Certaines soirées sont nébuleuses. On les traverse, on est bien et l'on n'attache que peu d'importance à ce qui cloche. Cette soirée faisait partie de celles-ci. L'impression que les choses étaient normales ne m'a pas quitté sur toute la longueur. Ses amis et amies, ses connaissances. Nul ne paraissait incommodé de ma présence. Au contraire, j'avais cette impression persistante d'avoir une place. C'est difficile à expliquer mais tout le monde agissait comme si cela n'était pas la première fois. Peut-être que cela aurait dû m'alerter sur quelque chose. Mais non.

Il faut dire que Gabrielle savait s'y prendre pour détourner l'attention. Même si elle ne le faisait pas exprès. Elle était le centre de toutes les affections et moi, je ne pouvais que suivre ce mouvement.

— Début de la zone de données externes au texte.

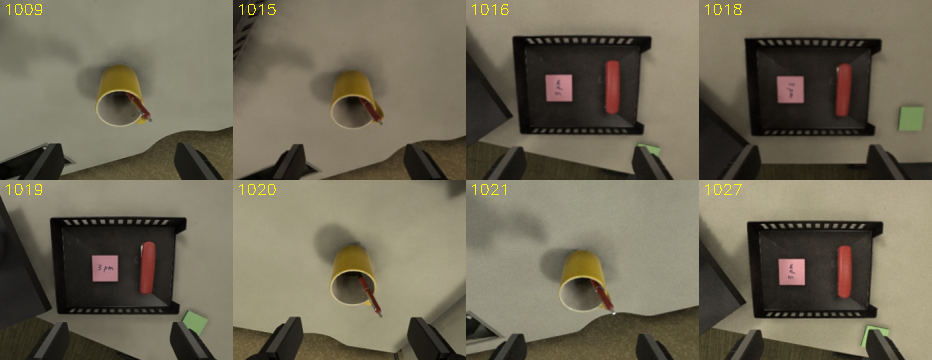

Il devait être deux heures ou trois heures du matin, peut-être quatre, je ne sais plus lorsque nous sommes rentrés. Gabrielle avait les joues rosies par l'alcool et la fraîcheur de la nuit. Elle marchait de travers... Mais elle n'était pas ivre. Elle était juste heureuse. Heureuse du moment. Heureuse de la nuit. Elle avait le souffle chaud et sucré.

« Je crois que je t'aime... » m'a-t-elle dit...

Elle s'est arrêtée de rire. Et elle est redevenue une petite fille.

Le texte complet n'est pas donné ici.